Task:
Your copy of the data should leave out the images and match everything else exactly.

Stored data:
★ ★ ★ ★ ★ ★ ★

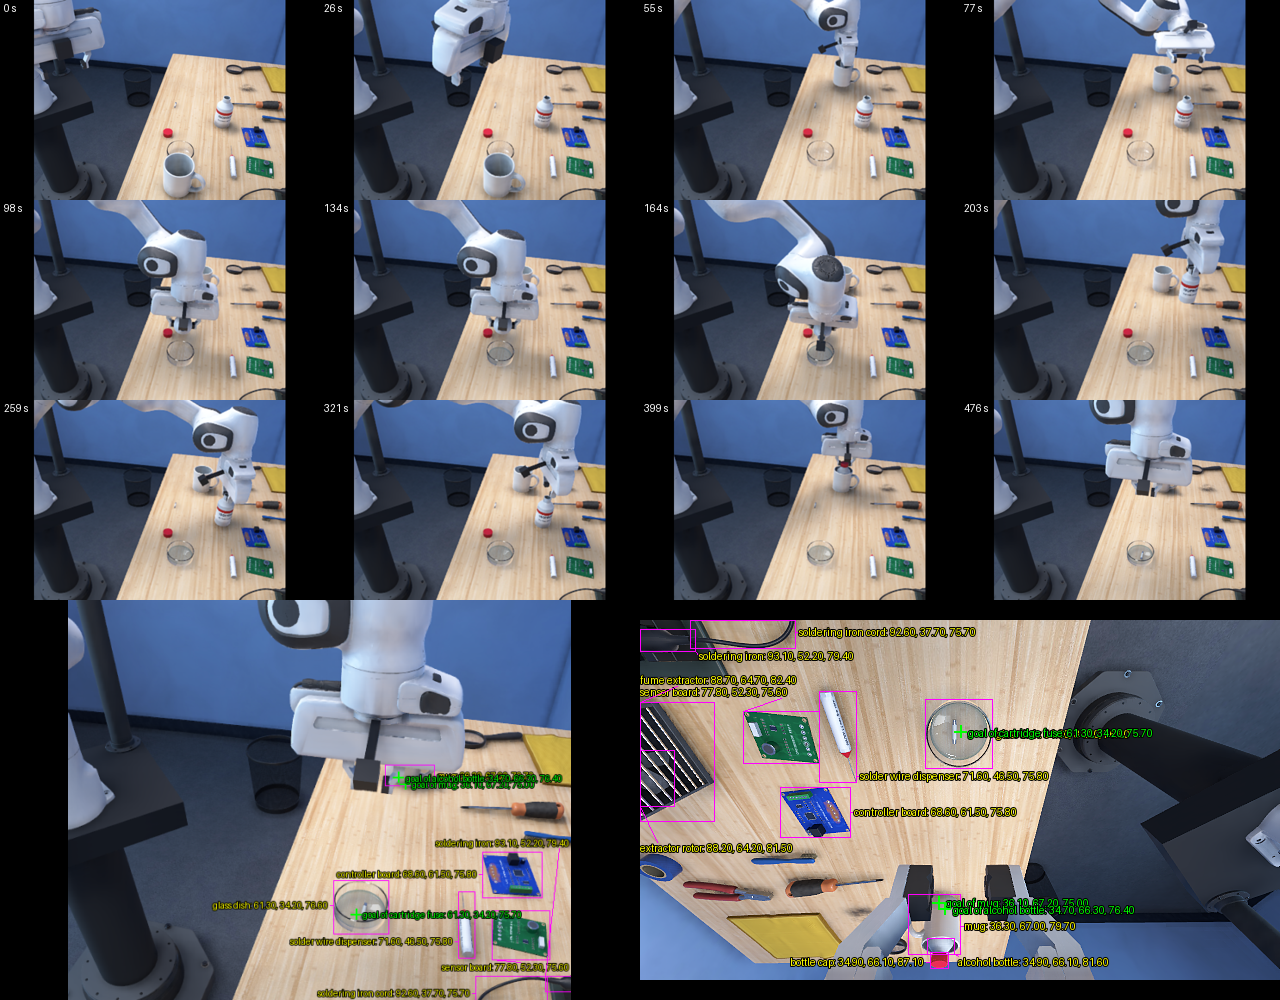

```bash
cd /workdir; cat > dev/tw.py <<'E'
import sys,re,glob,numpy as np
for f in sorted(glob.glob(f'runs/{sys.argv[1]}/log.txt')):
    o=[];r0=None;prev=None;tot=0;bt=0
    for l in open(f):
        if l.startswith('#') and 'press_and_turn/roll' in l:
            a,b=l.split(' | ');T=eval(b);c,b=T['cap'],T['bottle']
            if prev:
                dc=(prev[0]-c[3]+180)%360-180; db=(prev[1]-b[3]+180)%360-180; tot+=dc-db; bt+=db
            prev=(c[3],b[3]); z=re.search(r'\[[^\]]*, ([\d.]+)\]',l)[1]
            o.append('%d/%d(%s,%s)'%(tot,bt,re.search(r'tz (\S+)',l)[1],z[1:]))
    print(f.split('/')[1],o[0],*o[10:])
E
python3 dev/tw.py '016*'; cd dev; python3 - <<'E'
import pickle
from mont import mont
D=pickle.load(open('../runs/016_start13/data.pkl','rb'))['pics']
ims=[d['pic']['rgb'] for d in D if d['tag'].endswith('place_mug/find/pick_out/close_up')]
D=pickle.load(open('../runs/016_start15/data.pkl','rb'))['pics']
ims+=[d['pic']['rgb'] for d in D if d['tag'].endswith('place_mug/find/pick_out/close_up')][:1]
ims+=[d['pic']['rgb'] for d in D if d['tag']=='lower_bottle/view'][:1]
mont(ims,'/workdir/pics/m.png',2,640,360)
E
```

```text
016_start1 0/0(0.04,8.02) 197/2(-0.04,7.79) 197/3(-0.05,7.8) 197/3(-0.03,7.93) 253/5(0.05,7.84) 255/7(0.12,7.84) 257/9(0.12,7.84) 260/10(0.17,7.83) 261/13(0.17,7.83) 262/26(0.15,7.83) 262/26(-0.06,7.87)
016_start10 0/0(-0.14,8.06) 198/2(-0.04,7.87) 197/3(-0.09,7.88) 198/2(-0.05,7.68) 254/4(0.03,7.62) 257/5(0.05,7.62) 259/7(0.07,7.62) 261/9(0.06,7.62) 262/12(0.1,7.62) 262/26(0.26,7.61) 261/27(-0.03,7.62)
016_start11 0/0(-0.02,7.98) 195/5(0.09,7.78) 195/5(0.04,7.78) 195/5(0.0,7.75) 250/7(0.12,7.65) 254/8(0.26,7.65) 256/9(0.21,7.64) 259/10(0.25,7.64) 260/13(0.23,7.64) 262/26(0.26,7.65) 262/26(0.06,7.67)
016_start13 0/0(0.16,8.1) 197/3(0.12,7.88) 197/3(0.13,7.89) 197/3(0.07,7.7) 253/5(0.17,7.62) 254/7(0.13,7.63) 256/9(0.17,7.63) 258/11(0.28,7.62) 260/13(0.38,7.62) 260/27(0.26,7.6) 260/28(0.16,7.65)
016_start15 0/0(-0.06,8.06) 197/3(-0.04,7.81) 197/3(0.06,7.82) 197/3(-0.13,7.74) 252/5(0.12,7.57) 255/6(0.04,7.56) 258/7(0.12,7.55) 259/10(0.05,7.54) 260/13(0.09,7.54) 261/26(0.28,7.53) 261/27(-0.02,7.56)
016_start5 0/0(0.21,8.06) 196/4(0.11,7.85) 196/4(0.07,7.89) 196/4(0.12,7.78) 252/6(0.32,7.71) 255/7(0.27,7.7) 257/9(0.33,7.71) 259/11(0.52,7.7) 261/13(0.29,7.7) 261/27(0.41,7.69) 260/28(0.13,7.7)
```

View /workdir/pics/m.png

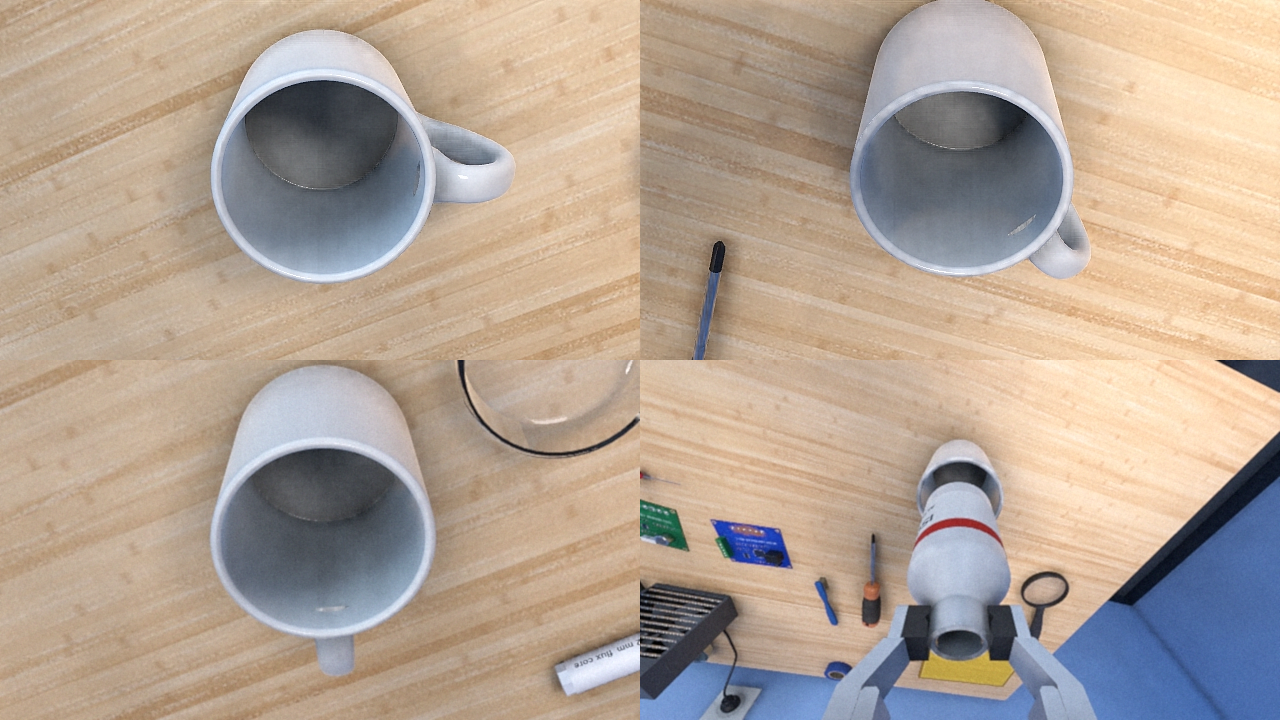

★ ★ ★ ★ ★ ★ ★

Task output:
```bash
cd /workdir; cat > dev/tw.py <<'E'
import sys,re,glob,numpy as np
for f in sorted(glob.glob(f'runs/{sys.argv[1]}/log.txt')):
    o=[];r0=None;prev=None;tot=0;bt=0
    for l in open(f):
        if l.startswith('#') and 'press_and_turn/roll' in l:
            a,b=l.split(' | ');T=eval(b);c,b=T['cap'],T['bottle']
            if prev:
                dc=(prev[0]-c[3]+180)%360-180; db=(prev[1]-b[3]+180)%360-180; tot+=dc-db; bt+=db
            prev=(c[3],b[3]); z=re.search(r'\[[^\]]*, ([\d.]+)\]',l)[1]
            o.append('%d/%d(%s,%s)'%(tot,bt,re.search(r'tz (\S+)',l)[1],z[1:]))
    print(f.split('/')[1],o[0],*o[10:])
E
python3 dev/tw.py '016*'; cd dev; python3 - <<'E'
import pickle
from mont import mont
D=pickle.load(open('../runs/016_start13/data.pkl','rb'))['pics']
ims=[d['pic']['rgb'] for d in D if d['tag'].endswith('place_mug/find/pick_out/close_up')]
D=pickle.load(open('../runs/016_start15/data.pkl','rb'))['pics']
ims+=[d['pic']['rgb'] for d in D if d['tag'].endswith('place_mug/find/pick_out/close_up')][:1]
ims+=[d['pic']['rgb'] for d in D if d['tag']=='lower_bottle/view'][:1]
mont(ims,'/workdir/pics/m.png',2,640,360)
E
```

```text
016_start1 0/0(0.04,8.02) 197/2(-0.04,7.79) 197/3(-0.05,7.8) 197/3(-0.03,7.93) 253/5(0.05,7.84) 255/7(0.12,7.84) 257/9(0.12,7.84) 260/10(0.17,7.83) 261/13(0.17,7.83) 262/26(0.15,7.83) 262/26(-0.06,7.87)
016_start10 0/0(-0.14,8.06) 198/2(-0.04,7.87) 197/3(-0.09,7.88) 198/2(-0.05,7.68) 254/4(0.03,7.62) 257/5(0.05,7.62) 259/7(0.07,7.62) 261/9(0.06,7.62) 262/12(0.1,7.62) 262/26(0.26,7.61) 261/27(-0.03,7.62)
016_start11 0/0(-0.02,7.98) 195/5(0.09,7.78) 195/5(0.04,7.78) 195/5(0.0,7.75) 250/7(0.12,7.65) 254/8(0.26,7.65) 256/9(0.21,7.64) 259/10(0.25,7.64) 260/13(0.23,7.64) 262/26(0.26,7.65) 262/26(0.06,7.67)
016_start13 0/0(0.16,8.1) 197/3(0.12,7.88) 197/3(0.13,7.89) 197/3(0.07,7.7) 253/5(0.17,7.62) 254/7(0.13,7.63) 256/9(0.17,7.63) 258/11(0.28,7.62) 260/13(0.38,7.62) 260/27(0.26,7.6) 260/28(0.16,7.65)
016_start15 0/0(-0.06,8.06) 197/3(-0.04,7.81) 197/3(0.06,7.82) 197/3(-0.13,7.74) 252/5(0.12,7.57) 255/6(0.04,7.56) 258/7(0.12,7.55) 259/10(0.05,7.54) 260/13(0.09,7.54) 261/26(0.28,7.53) 261/27(-0.02,7.56)
016_start5 0/0(0.21,8.06) 196/4(0.11,7.85) 196/4(0.07,7.89) 196/4(0.12,7.78) 252/6(0.32,7.71) 255/7(0.27,7.7) 257/9(0.33,7.71) 259/11(0.52,7.7) 261/13(0.29,7.7) 261/27(0.41,7.69) 260/28(0.13,7.7)
```

View /workdir/pics/m.png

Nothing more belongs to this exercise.